Ирина оглянулась: где же брат? Младший — единственный теперь брат — стоял у самой могилы и недоверчиво смотрел на гроб, точно не мог поверить, что сестра уходит на все года, а сколько этих лет осталось? Ира отвела взгляд. На гроб смотреть было трудно: двоилось в глазах, а затылок налился знакомой болью. Леля стояла в солнечном пятне, и она смогла различить припухшие веки и глубокие темные круги под глазами.
Как странно, думала бабушка сквозь накатывающую дурноту, почти все ушли, а они были младше меня. Только Сенька, хоть и с палкой, а на ногах; слава Богу. Проводил сестру; был маленький, я с ним нянчилась, вырос — Тоня.
Сенька — другой. Брат, чтобы — брать.
Гроб опустили, и все расступились. Ольга подвела бабушку к яме. Ира взяла полную горсть влажного желтого песка и бросила вслед сестре.
Нас только… нас только я. Живу зачем-то.
Царица Небесная и впрямь все еще давала силы восьмидесятипятилетней рабе Божией и держала ее на этом свете для какой-то надобности: наверное, для того, чтобы дождаться внучку.

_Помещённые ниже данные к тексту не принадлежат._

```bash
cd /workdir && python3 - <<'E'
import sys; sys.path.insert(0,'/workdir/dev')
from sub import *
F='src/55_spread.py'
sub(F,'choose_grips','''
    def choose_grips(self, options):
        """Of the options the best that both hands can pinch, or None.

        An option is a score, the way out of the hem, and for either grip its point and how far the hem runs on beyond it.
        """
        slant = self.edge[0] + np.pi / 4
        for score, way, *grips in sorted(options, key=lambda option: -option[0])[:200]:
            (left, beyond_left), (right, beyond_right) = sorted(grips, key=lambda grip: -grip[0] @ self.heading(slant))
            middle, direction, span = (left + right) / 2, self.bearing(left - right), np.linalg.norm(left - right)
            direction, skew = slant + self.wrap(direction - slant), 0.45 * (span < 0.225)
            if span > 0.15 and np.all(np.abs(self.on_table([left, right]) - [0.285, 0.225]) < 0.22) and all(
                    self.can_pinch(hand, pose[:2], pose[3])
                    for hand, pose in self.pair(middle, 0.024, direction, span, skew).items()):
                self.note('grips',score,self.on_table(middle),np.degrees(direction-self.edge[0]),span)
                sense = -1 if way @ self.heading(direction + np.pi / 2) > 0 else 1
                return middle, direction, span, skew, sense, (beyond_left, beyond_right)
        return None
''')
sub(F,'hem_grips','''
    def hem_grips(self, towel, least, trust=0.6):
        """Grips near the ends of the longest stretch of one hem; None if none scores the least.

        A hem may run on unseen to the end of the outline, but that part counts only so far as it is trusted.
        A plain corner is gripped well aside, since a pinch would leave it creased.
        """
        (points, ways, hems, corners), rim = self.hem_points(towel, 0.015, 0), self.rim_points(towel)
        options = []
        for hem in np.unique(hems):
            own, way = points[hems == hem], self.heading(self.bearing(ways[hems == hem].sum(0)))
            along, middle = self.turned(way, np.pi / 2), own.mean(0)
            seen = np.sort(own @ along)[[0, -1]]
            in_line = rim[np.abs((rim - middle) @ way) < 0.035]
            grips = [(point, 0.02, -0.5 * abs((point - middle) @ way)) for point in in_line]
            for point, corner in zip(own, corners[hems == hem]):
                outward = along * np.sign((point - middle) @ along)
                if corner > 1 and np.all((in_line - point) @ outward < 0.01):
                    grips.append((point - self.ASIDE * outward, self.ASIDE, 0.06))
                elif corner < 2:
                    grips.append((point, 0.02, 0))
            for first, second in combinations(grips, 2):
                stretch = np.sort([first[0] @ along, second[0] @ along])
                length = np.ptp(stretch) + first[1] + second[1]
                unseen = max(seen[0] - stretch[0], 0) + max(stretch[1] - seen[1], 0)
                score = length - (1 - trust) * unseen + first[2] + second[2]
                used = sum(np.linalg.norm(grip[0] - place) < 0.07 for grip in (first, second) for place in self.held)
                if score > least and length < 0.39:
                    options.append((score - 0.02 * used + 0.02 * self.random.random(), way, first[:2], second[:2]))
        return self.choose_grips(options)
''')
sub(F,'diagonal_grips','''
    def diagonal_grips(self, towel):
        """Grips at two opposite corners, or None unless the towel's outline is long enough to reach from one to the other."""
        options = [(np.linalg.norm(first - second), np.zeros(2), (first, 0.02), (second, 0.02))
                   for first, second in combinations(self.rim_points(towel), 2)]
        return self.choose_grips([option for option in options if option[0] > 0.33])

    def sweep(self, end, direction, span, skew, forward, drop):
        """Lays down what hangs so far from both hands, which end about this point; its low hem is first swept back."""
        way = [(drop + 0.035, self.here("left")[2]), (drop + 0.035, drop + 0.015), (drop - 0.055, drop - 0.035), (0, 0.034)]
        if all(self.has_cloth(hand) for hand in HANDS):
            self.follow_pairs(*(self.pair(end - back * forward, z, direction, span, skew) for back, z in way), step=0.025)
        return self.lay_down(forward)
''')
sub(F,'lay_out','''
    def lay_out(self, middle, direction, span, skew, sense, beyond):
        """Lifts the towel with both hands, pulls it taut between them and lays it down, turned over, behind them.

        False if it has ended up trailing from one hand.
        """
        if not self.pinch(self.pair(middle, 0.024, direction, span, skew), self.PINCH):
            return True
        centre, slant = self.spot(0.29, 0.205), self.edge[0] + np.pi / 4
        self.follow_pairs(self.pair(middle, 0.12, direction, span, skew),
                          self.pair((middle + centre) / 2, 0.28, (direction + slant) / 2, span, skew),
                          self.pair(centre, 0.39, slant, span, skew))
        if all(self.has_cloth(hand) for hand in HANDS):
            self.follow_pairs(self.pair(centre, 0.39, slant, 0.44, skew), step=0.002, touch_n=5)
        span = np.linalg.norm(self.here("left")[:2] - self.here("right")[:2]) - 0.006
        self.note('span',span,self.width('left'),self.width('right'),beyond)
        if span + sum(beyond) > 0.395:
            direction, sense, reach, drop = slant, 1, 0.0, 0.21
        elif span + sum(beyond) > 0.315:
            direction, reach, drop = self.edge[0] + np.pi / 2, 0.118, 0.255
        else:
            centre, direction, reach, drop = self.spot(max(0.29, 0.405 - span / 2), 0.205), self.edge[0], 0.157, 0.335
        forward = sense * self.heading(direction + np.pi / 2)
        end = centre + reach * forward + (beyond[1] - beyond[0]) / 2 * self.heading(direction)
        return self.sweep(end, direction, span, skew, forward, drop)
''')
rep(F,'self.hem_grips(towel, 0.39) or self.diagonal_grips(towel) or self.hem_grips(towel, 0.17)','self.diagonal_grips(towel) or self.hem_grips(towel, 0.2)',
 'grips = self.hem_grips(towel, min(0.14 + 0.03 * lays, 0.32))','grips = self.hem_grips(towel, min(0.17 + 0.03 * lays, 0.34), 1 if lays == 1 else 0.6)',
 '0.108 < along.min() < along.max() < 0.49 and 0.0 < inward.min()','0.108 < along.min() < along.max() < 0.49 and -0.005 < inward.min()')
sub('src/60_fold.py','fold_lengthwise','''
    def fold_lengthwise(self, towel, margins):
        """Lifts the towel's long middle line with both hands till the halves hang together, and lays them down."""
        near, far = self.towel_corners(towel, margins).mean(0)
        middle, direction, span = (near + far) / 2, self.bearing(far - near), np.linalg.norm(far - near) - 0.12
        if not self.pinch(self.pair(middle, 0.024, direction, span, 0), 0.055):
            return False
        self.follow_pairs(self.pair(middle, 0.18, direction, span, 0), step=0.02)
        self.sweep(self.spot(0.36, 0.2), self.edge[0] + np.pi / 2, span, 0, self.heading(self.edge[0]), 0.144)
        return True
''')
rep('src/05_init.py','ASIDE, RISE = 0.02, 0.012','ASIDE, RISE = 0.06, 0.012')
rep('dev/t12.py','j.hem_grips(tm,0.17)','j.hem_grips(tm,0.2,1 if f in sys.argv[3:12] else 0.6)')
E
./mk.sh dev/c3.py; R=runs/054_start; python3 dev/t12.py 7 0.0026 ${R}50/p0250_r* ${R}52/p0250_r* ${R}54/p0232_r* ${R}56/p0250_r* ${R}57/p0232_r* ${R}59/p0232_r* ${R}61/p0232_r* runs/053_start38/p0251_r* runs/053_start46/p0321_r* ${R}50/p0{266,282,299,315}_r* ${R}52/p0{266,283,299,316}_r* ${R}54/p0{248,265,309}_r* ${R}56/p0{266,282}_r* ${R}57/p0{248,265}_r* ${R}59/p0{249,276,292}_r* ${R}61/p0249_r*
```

Ольга слегла через две недели после похорон.
21
Перед этим несколько лет боролась с головной болью, которая имеет столько же причин, сколько способов лечения, и даже ухитрялась на какое-то время укрощать ее. Тем не менее, в победители не вышла, а сама борьба разрешилась долгой больницей.
Миновал Спас. На базаре продавались яблоки нового урожая, и бабушка искала Лелькины любимые, но не находила. Купила букетик цветов и отвезла на кладбище, к сестре. После того как убрали засохшие венки и цветы, могила как-то опростилась и обрела будничный вид. Когда осел песок, мужчины — Юраша, Левочка и кто-то из Мотиных сыновей — бережно положили на место мраморный квадрат надгробия. Федя лежал справа, Тоня слева, как и было при жизни.
Галдели ребятишки, приехавшие из пионерских лагерей, галдели их озабоченные родители, с самого утра осаждавшие «Детский мир», и Лелька вернулась домой.
Вот какая ты стала, подумала бабушка, но оказалось, что подумала вслух, потому что внучка уткнулась ей в плечо головой с чуть отросшим «ежиком» и обхватила одной рукой за плечи (вторая, согнутая в локте, была подвязана платком): «Ласточка моя, не волнуйся. Это пройдет, это не навсегда; ты, главное, не переживай!»
Обритая голова была самой безобидной частью увечья. Внучка могла ходить, только держась за что-то здоровой рукой и волоча беспомощную ногу.
Не переживай… Попробуй переживи такое, бабушка.
Ольга легла в постель и сразу уснула. «Если бы вы заночевали у нас, бабушка…» — начал зять, как будто она могла бросить внучку. Заночевала, конечно, и осталась на следующий день, а потом еще. Делала пустяковую, никогда не иссякающую работу: вытирала пыль, мыла посуду, водила по доске утюгом, а потом складывала белье. Время от времени ездила домой или на базар, а потом спешила обратно, словно оставила без присмотра несмышленыша. Прошло несколько месяцев, прежде чем походка у внучки стала ровнее, а тонкая, слабая рука могла удержать чашку с кофе — и не пролить. В разговоры о лечебной гимнастике и массаже она начала вставлять слова «работа», «шеф», «полставки» и вскоре добилась-таки своего: стала работать дома.